Home » Atacama Desert wines & a 400-year-old pintatani wine tradition: A guide to the wines of Northern Chile

Atacama Desert wines & a 400-year-old pintatani wine tradition: A guide to the wines of Northern Chile

by Amanda Barnes
| November 20th, 2021,
Pintatani wines and sundried Pais in Codpa valley in Northern Chile. A guide to artisanal and natural wines in Chile and South America

The three northernmost provinces of Chile (Arica, Tarapacá and Antofogasta) are rarely cited for their wine production. Although the number of vineyards are few, there’s more to the story in Northern Chile. Here’s our guide to the wines of the region, which include wines from the Atacama Desert and pintatani, a sweet wine tradition that spans over 400 years. 

 

Although northern Chile has historically been planted with vines, there are few commercial vineyards in production to the north of the Atacama region. Between the regions of Arica, Tarapacá and Antofogasta, which are more than 900km in length in the northernmost stretch of the country, there are barely two dozen vineyards in commercial production according to official statistics. This is, however, a region with winemaking tradition and history.

A tradition of winemaking in Northern Chile

Arica in particular, which borders Peru and its southernmost wine regions, has a traditional wine valley surrounding the Codpa village in Camarones. Sitting at an altitude of over 1,850 metres, the narrow mountain valley of Codpa was once known for its sweet wine made from sun-dried Paí­s grapes, called pintatani wine.

Making pintatani wine in Codpa in northern Chile. Guide to traditional and artisanal wines in Chile

Four centuries ago, there were over 50 families who made pintatani wine, using artisanal techniques (and treading the grapes by foot), and it was well-known in the region.

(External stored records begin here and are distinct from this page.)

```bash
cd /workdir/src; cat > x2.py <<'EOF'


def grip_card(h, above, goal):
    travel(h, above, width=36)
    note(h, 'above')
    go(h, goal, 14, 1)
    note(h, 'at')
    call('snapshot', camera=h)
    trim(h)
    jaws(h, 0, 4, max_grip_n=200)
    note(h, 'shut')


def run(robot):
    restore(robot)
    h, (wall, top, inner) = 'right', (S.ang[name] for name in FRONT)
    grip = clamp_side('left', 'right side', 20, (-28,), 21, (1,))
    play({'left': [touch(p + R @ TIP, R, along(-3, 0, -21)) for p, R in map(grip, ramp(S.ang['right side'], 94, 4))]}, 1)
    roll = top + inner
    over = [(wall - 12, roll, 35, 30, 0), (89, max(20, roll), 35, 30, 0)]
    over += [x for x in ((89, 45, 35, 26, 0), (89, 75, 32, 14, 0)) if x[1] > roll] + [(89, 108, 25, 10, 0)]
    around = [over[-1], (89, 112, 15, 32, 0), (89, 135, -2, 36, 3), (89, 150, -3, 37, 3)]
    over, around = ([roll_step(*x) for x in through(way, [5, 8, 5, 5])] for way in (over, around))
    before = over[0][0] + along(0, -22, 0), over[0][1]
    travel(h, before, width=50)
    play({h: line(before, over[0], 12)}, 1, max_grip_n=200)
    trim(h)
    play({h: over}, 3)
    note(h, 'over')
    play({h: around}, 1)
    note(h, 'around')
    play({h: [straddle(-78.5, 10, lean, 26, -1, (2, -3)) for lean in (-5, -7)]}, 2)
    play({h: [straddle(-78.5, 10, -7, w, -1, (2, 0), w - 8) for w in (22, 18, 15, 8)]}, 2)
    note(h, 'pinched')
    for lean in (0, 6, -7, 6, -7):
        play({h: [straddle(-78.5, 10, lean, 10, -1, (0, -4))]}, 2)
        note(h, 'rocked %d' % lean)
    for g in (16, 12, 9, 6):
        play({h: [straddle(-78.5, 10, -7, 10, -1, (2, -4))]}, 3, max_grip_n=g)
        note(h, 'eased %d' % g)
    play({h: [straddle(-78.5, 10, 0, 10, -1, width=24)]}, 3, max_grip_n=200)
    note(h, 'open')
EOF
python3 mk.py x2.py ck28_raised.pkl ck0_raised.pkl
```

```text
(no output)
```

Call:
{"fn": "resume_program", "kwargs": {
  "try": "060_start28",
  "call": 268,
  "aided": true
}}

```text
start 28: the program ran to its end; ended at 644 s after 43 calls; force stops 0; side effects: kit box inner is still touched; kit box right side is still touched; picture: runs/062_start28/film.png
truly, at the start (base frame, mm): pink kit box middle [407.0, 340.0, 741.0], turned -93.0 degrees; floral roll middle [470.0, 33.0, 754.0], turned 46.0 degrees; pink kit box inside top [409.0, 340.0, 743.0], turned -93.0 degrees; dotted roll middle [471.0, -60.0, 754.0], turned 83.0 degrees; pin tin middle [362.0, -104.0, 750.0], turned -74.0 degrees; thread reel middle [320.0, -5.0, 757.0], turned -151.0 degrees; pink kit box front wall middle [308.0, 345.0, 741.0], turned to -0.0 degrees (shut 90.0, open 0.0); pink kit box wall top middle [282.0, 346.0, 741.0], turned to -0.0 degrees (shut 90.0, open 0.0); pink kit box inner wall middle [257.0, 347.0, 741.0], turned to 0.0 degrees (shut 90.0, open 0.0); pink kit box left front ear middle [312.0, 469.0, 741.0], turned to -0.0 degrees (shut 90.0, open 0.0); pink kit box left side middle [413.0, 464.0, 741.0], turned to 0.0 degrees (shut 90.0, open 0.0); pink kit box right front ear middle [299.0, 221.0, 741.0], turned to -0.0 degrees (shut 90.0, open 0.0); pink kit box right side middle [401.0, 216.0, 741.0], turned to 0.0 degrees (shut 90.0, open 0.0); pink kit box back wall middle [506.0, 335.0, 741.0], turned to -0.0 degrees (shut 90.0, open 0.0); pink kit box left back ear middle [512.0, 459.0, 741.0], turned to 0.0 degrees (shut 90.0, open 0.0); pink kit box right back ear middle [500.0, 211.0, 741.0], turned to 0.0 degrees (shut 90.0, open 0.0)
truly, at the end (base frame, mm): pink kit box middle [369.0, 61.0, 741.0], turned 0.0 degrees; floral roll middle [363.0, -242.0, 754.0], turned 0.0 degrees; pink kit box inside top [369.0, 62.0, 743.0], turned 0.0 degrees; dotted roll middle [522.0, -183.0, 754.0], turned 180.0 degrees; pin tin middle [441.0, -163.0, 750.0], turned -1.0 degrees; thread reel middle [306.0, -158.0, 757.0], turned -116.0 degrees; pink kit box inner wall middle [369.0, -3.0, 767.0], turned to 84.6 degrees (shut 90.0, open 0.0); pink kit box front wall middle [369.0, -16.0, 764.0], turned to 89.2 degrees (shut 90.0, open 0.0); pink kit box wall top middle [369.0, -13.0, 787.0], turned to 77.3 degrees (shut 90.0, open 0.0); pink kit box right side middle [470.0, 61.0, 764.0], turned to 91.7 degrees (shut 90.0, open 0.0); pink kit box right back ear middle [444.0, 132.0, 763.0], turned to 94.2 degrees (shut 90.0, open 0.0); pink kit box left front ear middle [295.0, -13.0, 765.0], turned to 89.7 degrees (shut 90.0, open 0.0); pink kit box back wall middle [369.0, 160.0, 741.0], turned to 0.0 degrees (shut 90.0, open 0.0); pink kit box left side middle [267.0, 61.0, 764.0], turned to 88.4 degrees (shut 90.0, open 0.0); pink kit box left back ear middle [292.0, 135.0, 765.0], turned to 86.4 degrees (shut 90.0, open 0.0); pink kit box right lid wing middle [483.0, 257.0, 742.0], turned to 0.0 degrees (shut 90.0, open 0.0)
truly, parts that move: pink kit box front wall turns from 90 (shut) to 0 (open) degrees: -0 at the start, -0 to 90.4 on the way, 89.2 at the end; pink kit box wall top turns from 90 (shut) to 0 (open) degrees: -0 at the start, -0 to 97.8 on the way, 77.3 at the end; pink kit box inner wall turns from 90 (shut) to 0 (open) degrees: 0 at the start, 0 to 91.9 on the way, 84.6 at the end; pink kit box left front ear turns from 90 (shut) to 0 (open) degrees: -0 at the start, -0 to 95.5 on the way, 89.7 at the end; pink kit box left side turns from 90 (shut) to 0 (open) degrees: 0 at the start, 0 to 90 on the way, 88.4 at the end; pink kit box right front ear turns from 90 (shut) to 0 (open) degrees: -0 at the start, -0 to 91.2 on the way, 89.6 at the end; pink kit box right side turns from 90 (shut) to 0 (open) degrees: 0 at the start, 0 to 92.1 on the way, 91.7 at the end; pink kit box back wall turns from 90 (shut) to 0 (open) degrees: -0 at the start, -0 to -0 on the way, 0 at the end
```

Guide to pintatani wines and the sweet Pais wines of Codpa in Camarones, Arica, Chile. Guide to Chilean wine.Today only 15 hectares of Paí­s remain in this area and far fewer producers. However, it is a traditional wine that is being maintained locally and through a local association of small producers, the Escuela del Vino de Codpa.

These producers continue making it in stone lagares which they have had in their family homes for generations, respecting the traditional technique. This style of pintatani is also seeing a revival further north, across the border in Peru.

Video on the production of pintatani wines in Codpa

Photos & video from Escuela del Vino de Codpa

Tamarugal & native grape discoveries in Tarapacá

In Tarapacá, the region just south of Arica, few hectares of vines remain but there are remnants of historic wineries that were in use until the early 20th century. Large tinajas are still buried in the ground and stone lagares still show the faint stains of wines that were made there almost a century ago.

There is an experimental vineyard in Pampa del Tamarugal looking into the viability of bringing viticulture back to the region and the discovery of Tarapacá’s own native white Criolla grape variety, called Tamarugal, has also brought a renewed excitement to the region. Tarapacá is a region with history and potentially a future as winemakers begin to re-discover and explore abandoned old vineyards and historical techniques.

Antofogasta & Ayllu: Wines from the Atacama Desert

Another notable plantation in the north is the half dozen hectares planted in San Pedro de Atacama (which is actually in the Antofogasta region rather than the Atacama region as the name would suggest). Finding vines in the driest desert in the world is remarkable but nothing new. In the village of Toconao, an oasis in the desert, there are a handful of families who have been making their own garage wines with Criolla grape varieties for generations.

With the nearby Valle de Luna, altiplano lakes, volcanoes, salt flats and steam-spitting El Tatio geysers, the town of San Pedro de Atacama has boomed as a tourist destination in the last 20 years. The new focus on this region attracted funding from the Chilean government to help develop the local wine industry with a small wine co-operative selling the wines under the Ayllu label. There are some 20 producers today, some of whom are making wine for the first time, with their own vineyards in the deep, sandy soils of the Atacama Desert.

If you visit one of the boutique hotels of San Pedro de Atacama you might get lucky and find some of these unique wines in stock. Recent vintages include Malbec, Moscatel, Paí­s, Syrah and Petit Verdot wines, which have a notable salinity and intense fruit character from the desert sun.

Although the wines of Chile’s northernmost regions are not immediately evident to the wine drinker, there are several wine oases to discover — hidden into the folds of the Atacama Desert.